202. İşte bu (azap) onlara, kendileri farkında olmadan, ansızın geliverecektir

203. O zaman: Bize (iman etmemiz için) mühlet verilir mi acaba? diyeceklerdir

204. (Durmadan mucize talebiyle) onlar bizim azabımızı mı çarçabuk istiyorlardı?

205, 206. Ne dersin! Eğer biz onları yıllarca yaşatıp nimetlerden faydalandırsak, sonra tehdit edilmekte oldukları (azap) başlarına gelse!

207. Faydalandırıldıkları nimetler onlara hiç yarar sağlamayacaktır

208, 209. Biz hiçbir memleketi, öğüt vermek üzere (gönderdiğimiz) uyarıcıları (peygamberleri) olmadan yok etmemişizdir. Biz zalim değiliz

210. O’nu (Kur’an’ı) şeytanlar indirmedi.

Kur’an’ın, şeytanlar tarafından kâhinlere telkin edilen şeylerden ibaret olduğunu ileri süren bazı müşriklerin sözleri reddedilmektedir.

211. Bu onlara düşmez; zaten güçleri de yetmez

212. Şüphesiz onlar, vahyi işitmekten uzak tutulmuşlardır

213. O halde sakın Allah ile beraber başka tanrıya kulluk edip yalvarma, sonra azap edilenlerden olursun!

Hz. Peygamber’in şahsında, insanlığa hitap edilmektedir. Bak.
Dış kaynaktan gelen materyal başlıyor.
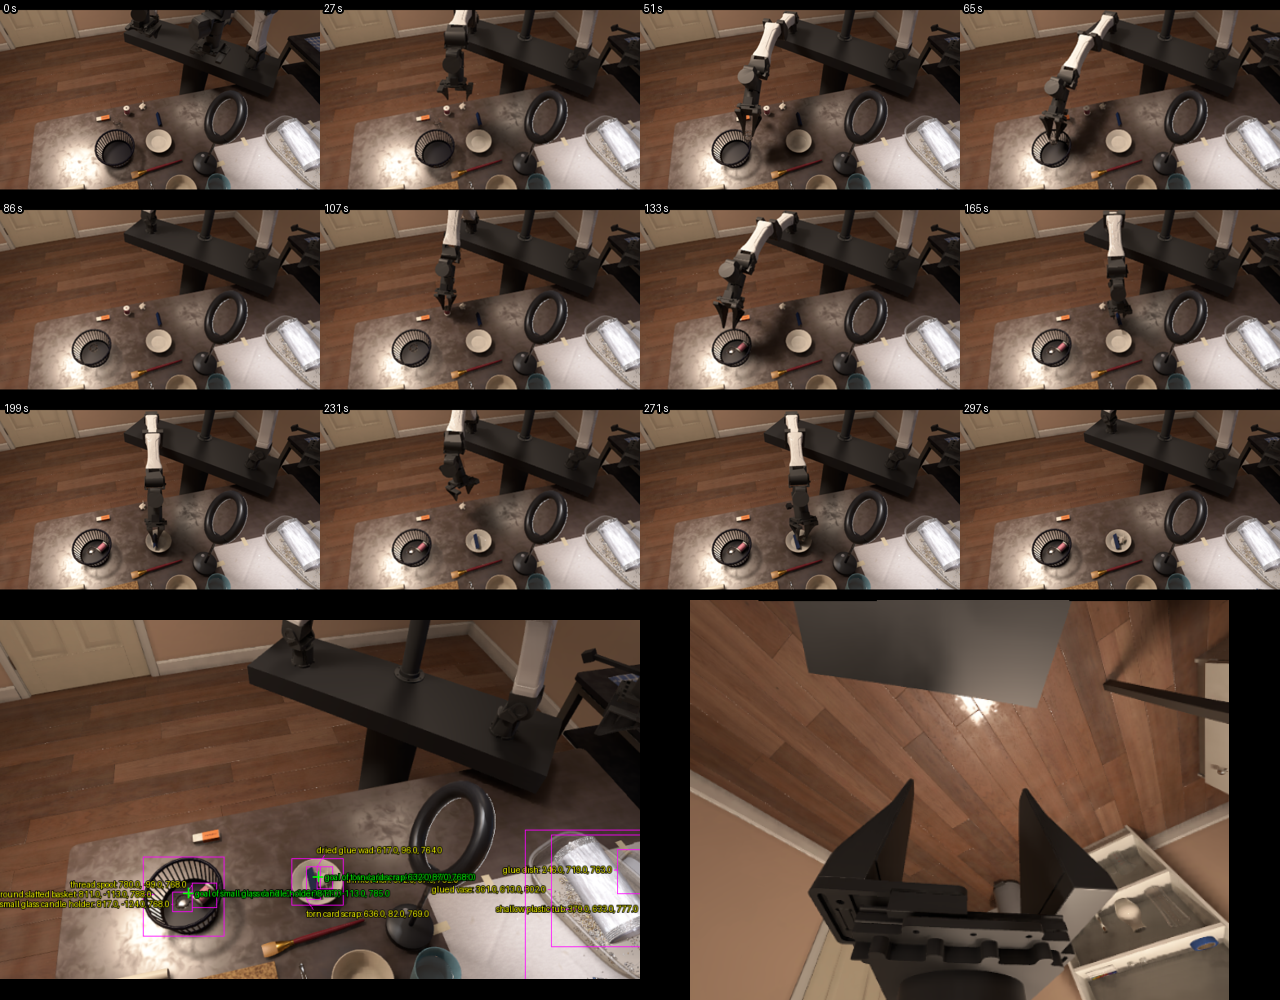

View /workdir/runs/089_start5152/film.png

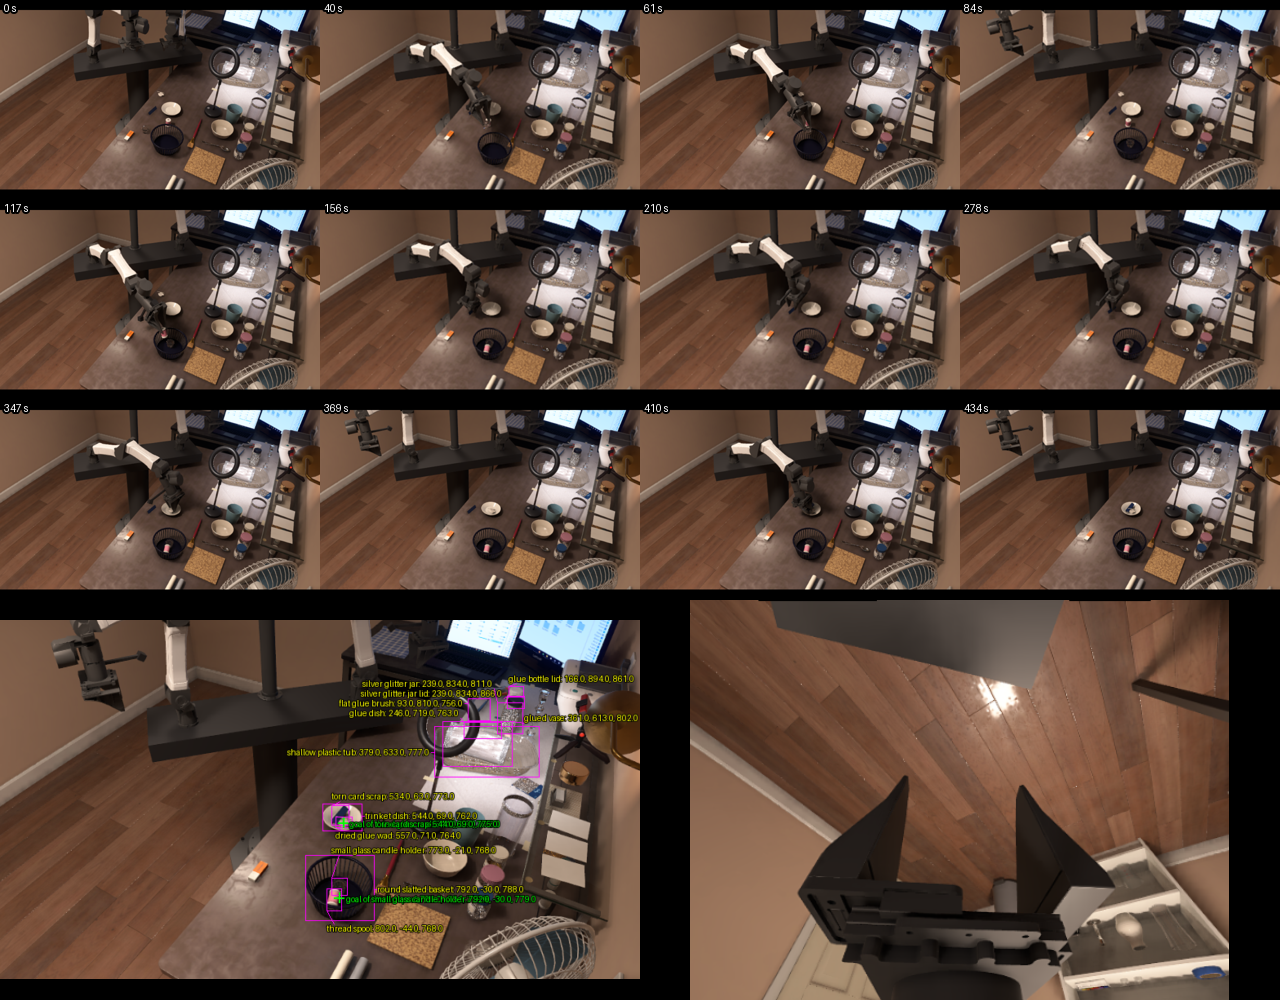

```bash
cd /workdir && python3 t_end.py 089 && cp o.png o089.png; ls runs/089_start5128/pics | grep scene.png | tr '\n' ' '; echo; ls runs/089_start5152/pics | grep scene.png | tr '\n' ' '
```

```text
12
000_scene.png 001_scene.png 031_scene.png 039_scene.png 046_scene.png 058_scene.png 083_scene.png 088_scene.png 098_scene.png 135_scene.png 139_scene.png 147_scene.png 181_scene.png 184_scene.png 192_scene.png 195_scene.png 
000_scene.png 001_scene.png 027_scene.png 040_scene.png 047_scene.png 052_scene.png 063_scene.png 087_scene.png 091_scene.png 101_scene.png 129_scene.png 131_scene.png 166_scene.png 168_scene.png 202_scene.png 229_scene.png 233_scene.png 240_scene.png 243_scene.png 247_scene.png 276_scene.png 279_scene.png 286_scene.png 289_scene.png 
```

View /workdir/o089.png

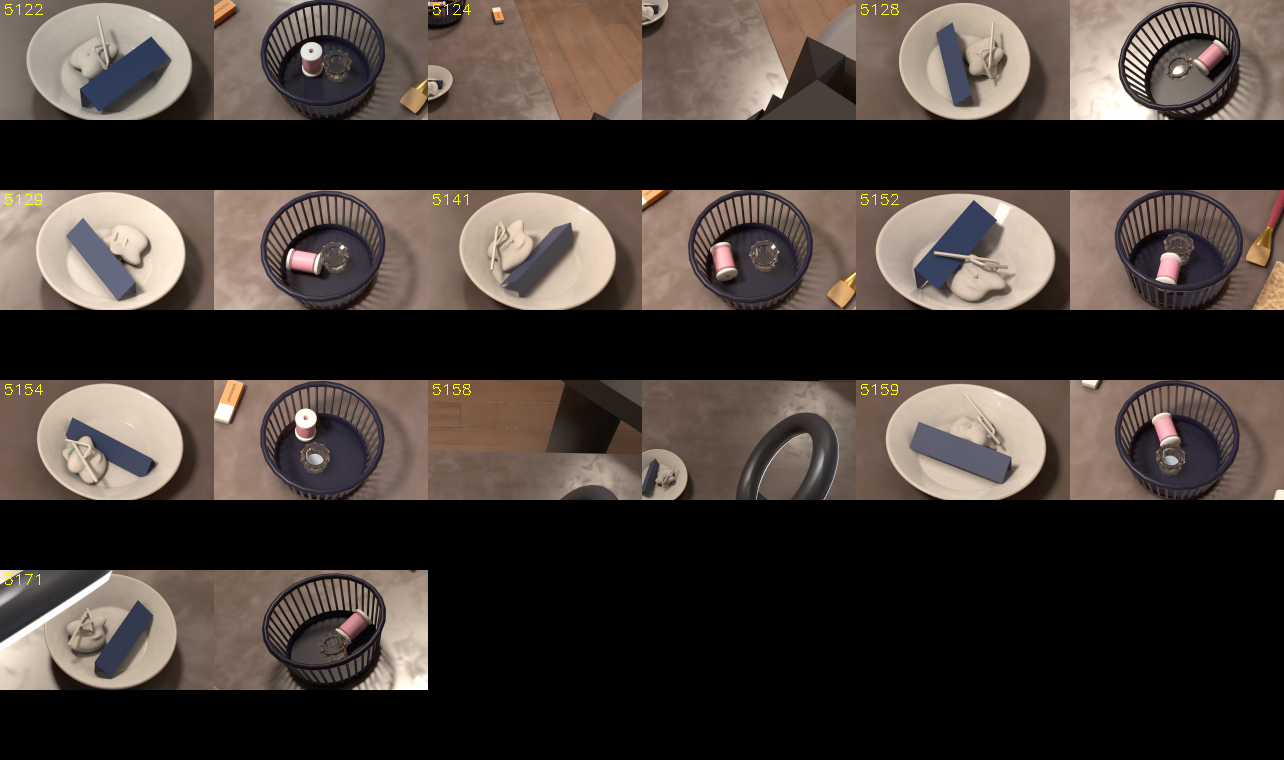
Kasas 28/86-88.

214. (Önce) en yakın akrabanı uyar

215. Sana uyan müminlere (merhamet) kanadını indir

216. Şayet sana karşı gelirlerse de ki: Ben sizin yaptıklarınızdan muhakkak ki uzağım

217. Sen O mutlak galip ve engin merhamet sahibine güvenip dayan

218. O ki, (gece namaza) kalktığın zaman seni görüyor

219. Secde edenler arasında dolaşmanı da (görüyor).

İbn Abbâs (r.a.)dan gelen rivayete göre «ve tekallübeke fi’s-sâcidîn» kavlinin ifade etmek istediği mana şudur: Allah senin bir peygamberin sulbünden diğer peygamberin sulbüne intikal ede ede nihayet nasıl bir nebî olarak çıktığını görendir.

220. Çünkü her şeyi işiten, her şeyi bilen O’dur

221. Şeytanların ise kime ineceğini size haber vereyim mi?

222. Onlar, günaha, iftiraya düşkün olan herkesin üstüne inerler

223. Bunlar, (şeytanlara) kulak verirler ve onların çoğu yalancıdırlar

224. Şairler(e gelince), onlara da sapıklar uyarlar

225, 226. Onların her vâdide başıboş dolaştıklarını ve gerçekte yapmadıkları şeyleri söylediklerini görmedin mi?

227. Ancak iman edip iyi işler yapanlar, Allah’ı çok çok ananlar ve haksızlığa uğratıldıklarında kendilerini savunanlar başkadır. Haksızlık edenler, hangi dönüşe (hangi akıbete) döndürüleceklerini yakında bileceklerdir.

Sahih hadis kitaplarında yer alan birçok hadisten de anlaşıldığı üzere, kötülüğü ifade etmeyen ve iyi maksatla kullanılan şiir, yukarıda kötülenen şiirden istisna edilmiştir. Nitekim ashâb-ı kiram arasında Resûl-i Ekrem’in takdirlerini kazanmış birçok şairler bulunmaktaydı. Meselâ Hz. Peygamber’in, Hassân bin Sabit’e, «Müşrikleri (şiirlerinle) hicvet, bil ki muhakkak Cebrail de seninle beraberdir» buyurduğu rivayet olunmuştur.